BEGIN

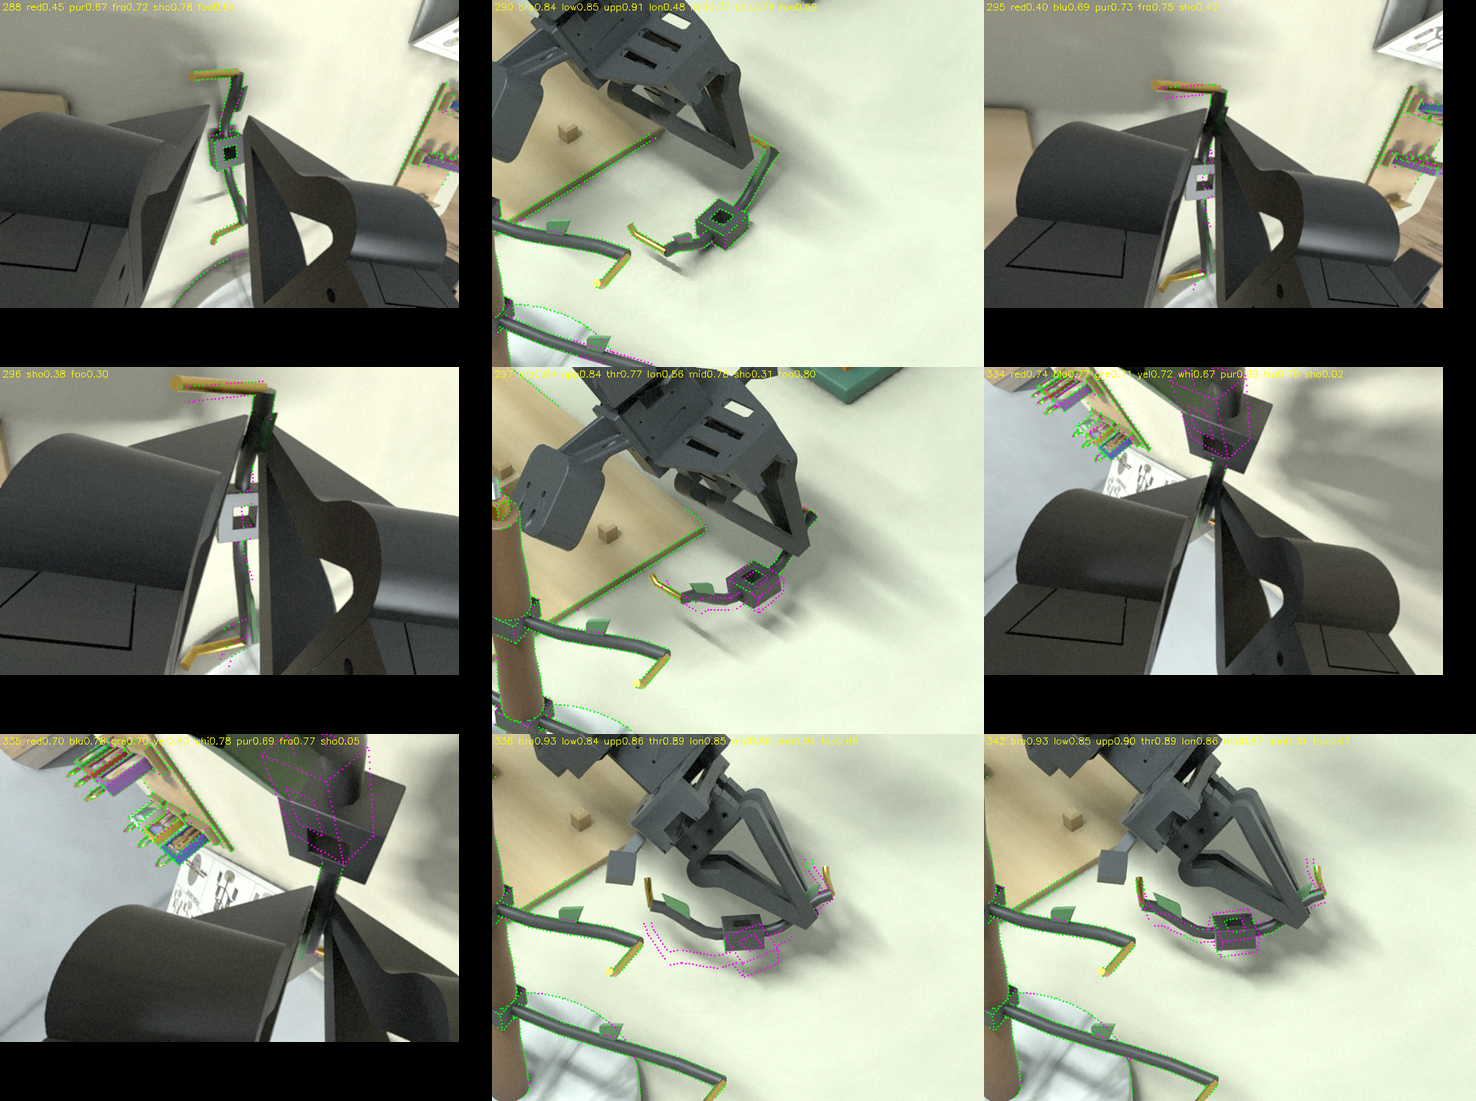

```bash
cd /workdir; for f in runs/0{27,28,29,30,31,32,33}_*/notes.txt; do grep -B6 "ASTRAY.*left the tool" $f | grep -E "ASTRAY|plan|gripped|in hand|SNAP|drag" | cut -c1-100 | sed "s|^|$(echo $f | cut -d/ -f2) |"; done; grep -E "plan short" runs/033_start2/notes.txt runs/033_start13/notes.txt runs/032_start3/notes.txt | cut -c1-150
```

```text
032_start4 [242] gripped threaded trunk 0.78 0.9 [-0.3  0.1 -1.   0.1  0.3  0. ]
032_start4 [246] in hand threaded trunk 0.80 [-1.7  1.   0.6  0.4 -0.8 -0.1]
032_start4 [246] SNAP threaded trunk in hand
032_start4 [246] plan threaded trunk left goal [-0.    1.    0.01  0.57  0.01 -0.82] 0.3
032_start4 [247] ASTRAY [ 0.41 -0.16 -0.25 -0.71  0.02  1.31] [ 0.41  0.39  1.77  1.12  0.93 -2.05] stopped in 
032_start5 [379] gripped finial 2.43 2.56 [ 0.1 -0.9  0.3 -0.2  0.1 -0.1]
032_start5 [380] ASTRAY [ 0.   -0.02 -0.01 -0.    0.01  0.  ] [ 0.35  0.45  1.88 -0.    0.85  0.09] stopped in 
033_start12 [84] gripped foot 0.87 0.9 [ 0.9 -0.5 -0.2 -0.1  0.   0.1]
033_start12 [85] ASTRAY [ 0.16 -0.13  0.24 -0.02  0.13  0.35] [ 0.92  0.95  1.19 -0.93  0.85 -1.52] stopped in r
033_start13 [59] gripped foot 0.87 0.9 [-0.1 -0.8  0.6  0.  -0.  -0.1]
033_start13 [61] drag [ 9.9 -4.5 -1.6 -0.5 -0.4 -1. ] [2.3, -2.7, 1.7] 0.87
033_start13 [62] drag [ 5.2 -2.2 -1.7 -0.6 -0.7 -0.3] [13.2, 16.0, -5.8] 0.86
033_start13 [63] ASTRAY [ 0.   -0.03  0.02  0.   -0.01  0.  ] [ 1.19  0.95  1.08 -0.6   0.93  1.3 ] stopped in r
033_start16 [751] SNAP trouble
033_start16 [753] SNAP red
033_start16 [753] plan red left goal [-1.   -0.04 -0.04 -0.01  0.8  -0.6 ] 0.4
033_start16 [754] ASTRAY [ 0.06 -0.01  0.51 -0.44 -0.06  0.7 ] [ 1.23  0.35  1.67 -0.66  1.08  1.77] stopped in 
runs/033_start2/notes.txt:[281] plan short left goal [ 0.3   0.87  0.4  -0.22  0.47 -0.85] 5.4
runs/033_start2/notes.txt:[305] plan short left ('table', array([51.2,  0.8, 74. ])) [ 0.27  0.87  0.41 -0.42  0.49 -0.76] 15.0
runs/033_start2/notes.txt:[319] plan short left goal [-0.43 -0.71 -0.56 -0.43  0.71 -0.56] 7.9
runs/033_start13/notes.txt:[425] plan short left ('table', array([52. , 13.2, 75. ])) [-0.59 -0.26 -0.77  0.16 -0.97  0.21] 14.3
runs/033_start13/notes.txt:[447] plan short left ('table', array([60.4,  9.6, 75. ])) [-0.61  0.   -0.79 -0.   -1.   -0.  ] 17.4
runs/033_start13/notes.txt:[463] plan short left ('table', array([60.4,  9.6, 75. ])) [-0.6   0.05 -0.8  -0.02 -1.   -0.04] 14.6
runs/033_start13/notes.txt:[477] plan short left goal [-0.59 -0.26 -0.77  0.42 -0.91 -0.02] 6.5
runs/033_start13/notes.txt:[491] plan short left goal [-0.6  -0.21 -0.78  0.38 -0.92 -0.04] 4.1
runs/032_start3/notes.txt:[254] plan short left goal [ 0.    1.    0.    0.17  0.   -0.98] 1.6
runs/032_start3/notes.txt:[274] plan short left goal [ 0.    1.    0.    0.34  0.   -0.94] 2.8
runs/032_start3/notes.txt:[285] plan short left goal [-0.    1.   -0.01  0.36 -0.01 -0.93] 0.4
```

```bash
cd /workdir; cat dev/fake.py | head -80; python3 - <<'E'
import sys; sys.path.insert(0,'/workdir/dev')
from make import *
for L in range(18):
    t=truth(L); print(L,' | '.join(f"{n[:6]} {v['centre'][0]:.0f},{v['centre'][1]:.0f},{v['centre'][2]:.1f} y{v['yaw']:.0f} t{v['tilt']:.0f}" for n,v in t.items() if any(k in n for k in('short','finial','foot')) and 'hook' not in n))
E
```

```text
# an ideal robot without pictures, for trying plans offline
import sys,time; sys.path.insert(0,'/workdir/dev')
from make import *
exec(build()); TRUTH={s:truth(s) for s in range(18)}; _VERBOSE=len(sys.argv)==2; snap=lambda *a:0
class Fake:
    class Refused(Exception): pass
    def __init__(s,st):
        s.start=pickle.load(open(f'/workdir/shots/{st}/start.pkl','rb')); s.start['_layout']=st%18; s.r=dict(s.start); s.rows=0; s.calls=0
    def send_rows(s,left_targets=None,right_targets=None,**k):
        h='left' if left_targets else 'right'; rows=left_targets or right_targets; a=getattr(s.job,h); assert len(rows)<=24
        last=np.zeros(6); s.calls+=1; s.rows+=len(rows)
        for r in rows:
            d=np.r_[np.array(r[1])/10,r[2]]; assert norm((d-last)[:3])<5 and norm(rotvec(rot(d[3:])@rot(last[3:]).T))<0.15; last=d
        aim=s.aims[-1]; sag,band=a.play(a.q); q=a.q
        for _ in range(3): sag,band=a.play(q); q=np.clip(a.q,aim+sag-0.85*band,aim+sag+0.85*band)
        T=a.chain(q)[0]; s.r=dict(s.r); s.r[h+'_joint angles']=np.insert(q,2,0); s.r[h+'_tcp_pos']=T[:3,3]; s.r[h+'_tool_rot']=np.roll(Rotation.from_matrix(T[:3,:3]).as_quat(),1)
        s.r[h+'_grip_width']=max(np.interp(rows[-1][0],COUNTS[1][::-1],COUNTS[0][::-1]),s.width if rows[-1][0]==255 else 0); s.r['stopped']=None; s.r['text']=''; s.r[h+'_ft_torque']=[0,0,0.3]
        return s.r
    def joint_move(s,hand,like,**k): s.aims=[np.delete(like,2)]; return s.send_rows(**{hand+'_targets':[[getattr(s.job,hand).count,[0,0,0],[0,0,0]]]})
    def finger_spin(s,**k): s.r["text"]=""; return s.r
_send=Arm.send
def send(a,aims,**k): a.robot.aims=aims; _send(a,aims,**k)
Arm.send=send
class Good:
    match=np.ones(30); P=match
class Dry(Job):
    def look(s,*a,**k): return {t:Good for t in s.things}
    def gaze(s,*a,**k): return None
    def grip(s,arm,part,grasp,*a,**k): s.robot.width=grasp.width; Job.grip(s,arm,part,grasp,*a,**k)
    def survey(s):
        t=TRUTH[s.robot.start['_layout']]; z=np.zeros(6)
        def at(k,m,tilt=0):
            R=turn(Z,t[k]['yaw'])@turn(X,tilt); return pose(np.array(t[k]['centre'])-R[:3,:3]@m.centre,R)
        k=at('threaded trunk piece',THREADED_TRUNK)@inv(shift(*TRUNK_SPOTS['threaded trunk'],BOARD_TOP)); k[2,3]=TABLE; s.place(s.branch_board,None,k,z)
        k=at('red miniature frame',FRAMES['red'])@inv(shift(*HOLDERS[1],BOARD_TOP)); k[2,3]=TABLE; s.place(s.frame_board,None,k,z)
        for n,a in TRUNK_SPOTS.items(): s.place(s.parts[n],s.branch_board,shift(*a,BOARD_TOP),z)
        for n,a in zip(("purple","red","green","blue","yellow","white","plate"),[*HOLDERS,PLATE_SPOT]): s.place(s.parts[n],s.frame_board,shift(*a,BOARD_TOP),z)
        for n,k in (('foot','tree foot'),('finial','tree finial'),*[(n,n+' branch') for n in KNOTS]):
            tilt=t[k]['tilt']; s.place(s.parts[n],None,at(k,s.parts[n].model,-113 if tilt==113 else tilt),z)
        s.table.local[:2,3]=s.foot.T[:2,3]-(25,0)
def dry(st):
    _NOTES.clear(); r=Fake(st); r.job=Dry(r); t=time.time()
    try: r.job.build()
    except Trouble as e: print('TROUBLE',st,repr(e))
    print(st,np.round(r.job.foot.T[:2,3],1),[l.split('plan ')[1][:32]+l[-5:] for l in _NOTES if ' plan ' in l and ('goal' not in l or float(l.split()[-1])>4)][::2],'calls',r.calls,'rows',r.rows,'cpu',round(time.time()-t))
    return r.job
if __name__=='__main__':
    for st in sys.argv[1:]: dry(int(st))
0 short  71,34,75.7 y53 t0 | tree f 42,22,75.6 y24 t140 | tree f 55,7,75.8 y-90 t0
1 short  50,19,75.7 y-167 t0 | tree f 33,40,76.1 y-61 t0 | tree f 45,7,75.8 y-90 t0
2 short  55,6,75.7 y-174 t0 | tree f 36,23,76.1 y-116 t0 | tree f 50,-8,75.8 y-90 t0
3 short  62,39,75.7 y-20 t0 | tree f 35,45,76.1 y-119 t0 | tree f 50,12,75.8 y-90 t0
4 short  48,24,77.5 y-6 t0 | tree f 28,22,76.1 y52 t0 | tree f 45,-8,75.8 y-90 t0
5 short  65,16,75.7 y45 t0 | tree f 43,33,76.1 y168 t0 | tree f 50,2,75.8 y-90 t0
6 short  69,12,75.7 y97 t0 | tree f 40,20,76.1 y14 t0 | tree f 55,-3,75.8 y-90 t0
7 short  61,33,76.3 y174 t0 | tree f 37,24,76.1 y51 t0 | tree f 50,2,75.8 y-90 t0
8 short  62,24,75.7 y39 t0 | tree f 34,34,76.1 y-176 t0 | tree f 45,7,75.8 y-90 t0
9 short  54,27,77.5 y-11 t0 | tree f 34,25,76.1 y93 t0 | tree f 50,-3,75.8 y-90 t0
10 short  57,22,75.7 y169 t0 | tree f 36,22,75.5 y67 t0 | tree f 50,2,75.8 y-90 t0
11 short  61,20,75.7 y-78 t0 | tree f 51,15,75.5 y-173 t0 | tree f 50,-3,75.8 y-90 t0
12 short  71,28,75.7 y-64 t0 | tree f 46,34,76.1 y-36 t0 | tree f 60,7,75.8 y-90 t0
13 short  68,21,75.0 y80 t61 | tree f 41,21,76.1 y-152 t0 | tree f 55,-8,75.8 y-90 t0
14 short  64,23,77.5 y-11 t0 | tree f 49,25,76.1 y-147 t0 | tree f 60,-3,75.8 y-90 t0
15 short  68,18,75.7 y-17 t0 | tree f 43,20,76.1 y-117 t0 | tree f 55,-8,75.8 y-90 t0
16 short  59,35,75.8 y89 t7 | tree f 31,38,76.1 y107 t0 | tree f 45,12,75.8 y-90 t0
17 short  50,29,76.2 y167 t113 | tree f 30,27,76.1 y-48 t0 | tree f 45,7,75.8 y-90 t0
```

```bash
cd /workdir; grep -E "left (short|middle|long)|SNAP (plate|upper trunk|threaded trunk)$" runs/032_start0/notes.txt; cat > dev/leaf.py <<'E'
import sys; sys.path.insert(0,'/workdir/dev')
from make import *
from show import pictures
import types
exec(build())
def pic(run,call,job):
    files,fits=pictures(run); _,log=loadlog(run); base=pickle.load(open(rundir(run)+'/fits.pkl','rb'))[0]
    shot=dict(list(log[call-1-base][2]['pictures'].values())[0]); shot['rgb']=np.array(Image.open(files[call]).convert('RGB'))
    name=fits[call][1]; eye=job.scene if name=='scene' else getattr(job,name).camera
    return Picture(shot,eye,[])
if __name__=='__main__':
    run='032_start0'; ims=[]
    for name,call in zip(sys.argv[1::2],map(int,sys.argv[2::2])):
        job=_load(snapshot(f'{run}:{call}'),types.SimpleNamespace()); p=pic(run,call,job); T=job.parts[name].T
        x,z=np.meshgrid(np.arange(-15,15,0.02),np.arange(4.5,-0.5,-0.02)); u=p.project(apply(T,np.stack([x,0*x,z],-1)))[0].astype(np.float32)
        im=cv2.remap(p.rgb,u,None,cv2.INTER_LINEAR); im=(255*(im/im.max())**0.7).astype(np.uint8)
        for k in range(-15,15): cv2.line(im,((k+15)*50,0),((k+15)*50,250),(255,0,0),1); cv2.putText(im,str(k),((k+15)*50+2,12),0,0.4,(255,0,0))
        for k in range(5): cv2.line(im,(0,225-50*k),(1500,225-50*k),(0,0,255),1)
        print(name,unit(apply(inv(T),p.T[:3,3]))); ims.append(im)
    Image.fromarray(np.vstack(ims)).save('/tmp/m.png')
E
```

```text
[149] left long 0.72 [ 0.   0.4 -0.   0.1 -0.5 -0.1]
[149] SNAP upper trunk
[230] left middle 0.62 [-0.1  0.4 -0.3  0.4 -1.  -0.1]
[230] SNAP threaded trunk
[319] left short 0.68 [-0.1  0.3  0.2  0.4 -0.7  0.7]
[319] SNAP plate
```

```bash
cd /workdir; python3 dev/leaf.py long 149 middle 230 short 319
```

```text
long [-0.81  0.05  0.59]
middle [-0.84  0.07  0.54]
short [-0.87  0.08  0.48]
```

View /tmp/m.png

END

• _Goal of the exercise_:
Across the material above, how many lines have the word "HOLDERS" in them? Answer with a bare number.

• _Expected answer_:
2